De même qu’à Winchester, l’appartement qu’elle a occupé les semaines précédant sa mort, alors qu’elle souffrait d’une maladie qui divise encore les spécialistes. Elle s’était rendue dans l’ancienne capitale dans l’espoir d’y recevoir des soins… En vain. Nul espoir pour le visiteur de pénétrer dans ce lieu où elle a rendu son dernier soupir, dans les bras de Cassandra, sa sœur bien-aimée : il appartient aujourd’hui à des particuliers. Dans la cathédrale, une pierre tombale rappelle simplement qu’elle y est enterrée.
A Chawton, la modeste demeure de briques rouges où elle vivait avec sa mère et sa sœur offre l’inestimable possibilité de s’immerger dans son monde. Aucune peine à se l’imaginer en train de jouer sur ce piano, de préparer le thé pour sa famille, de gravir cet escalier pour rejoindre la chambre qu’elle partageait avec Cassandra. Quant à la table sur laquelle elle écrivait ses romans, minuscule petite pièce de bois octogonale qui a vu naître ces héroïnes immortelles, elle suscite émotion et intimidation. C’est donc ici que tout a commencé.

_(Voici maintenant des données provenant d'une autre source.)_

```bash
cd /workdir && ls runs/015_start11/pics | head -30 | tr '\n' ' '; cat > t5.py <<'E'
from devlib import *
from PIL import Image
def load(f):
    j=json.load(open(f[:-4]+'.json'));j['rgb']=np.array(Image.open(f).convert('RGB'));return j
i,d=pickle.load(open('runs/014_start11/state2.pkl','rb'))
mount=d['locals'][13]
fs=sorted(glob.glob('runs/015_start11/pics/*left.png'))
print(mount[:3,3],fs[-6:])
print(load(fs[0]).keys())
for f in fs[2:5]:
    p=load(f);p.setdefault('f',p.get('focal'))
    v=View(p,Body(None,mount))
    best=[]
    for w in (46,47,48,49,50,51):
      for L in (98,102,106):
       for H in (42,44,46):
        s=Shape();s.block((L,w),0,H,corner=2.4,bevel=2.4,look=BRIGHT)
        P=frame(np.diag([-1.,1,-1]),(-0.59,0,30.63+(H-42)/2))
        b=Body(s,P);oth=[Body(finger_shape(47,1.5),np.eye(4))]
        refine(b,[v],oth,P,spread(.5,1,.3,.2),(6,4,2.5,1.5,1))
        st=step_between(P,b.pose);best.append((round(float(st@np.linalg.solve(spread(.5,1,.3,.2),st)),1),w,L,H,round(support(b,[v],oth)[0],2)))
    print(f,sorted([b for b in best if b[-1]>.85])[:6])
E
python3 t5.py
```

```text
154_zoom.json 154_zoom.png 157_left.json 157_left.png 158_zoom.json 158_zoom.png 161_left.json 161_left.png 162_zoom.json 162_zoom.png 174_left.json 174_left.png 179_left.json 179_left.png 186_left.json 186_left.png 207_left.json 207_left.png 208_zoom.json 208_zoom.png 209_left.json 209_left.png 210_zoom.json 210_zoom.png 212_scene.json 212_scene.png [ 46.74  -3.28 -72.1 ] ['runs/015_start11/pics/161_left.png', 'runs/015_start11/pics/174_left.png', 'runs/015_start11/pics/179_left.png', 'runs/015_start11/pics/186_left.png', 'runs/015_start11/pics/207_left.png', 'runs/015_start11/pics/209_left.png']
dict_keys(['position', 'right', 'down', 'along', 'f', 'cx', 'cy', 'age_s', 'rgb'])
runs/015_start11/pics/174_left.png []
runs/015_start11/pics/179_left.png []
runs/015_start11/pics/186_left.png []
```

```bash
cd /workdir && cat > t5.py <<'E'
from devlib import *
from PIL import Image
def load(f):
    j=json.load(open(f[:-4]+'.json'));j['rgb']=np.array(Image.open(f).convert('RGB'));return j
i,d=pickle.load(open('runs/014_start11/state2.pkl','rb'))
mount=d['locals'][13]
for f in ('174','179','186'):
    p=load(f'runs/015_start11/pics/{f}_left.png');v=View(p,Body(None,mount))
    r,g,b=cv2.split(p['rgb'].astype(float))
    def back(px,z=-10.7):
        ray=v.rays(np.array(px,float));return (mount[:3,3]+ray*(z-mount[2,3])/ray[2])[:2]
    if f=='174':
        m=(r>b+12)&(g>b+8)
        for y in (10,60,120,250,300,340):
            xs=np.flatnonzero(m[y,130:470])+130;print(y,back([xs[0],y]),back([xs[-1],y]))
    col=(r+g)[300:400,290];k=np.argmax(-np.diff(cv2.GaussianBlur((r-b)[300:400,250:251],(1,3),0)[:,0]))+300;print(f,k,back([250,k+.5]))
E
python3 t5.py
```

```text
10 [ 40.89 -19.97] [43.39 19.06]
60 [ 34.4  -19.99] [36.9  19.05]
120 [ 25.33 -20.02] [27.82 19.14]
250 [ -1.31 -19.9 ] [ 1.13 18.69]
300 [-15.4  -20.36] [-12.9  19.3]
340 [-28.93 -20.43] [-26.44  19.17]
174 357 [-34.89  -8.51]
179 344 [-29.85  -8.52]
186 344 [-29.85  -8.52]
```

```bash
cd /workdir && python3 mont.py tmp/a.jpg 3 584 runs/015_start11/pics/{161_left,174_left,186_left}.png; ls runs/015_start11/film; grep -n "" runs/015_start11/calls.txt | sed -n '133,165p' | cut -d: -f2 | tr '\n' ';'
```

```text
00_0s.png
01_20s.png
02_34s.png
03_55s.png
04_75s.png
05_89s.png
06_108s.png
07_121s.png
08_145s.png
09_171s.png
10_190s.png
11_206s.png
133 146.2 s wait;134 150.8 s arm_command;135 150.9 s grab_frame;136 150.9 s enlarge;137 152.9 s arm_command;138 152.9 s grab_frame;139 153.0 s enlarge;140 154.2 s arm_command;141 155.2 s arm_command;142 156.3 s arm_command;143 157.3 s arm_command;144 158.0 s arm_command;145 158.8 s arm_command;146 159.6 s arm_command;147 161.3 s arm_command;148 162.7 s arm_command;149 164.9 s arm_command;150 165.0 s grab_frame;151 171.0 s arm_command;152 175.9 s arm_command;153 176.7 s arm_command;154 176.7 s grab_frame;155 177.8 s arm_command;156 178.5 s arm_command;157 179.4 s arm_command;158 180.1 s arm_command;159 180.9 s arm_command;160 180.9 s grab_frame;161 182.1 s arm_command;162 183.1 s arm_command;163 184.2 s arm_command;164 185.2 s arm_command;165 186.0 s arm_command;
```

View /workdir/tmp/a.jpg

A quelques kilomètres de là, un autre village porte sa marque historique : Steventon. Il fut berceau de l’écrivain, elle y vécut jusqu’à l’âge de 20 ans. Voilà donc l’église où le père de Jane, pasteur de son état, prêchait tous les dimanches. Une petite église de campagne, posée au pied d’un imposant if, vieux de plus de mille ans. Les pasteurs avaient pris l’habitude de cacher la clé de la bâtisse dans un creux de l’arbre : elle a malheureusement disparu il y a quelques années.
Dans l’église, le silence est de mise. Par respect, si ce n’est pour le seigneur des lieux, pour le dieu de la littérature, qui a accueilli en ces murs l’un des écrivains les plus connus de sa génération. L’église est charmante au demeurant. Petite, paisible, lumineuse.
Plus loin, dans le champ où se trouvait le presbytère de la famille Austen, plus rien ne demeure. Seul un tilleul, planté à l’époque par l’un des frères de Jane, témoigne de son passage ici. Le petit village de Steventon, quant à lui, n’a pas beaucoup évolué depuis le 19ème siècle. Quelques cottages, de nombreux champs. Des paysages que Jane devait connaître par cœur, tant elle affectionnait, tout comme ses héroïnes, les promenades en pleine nature. A-t-elle arpenté ces chemins que je foule à mon tour ? Mon romantisme nostalgique m’envahit à nouveau : j’ose l’espérer.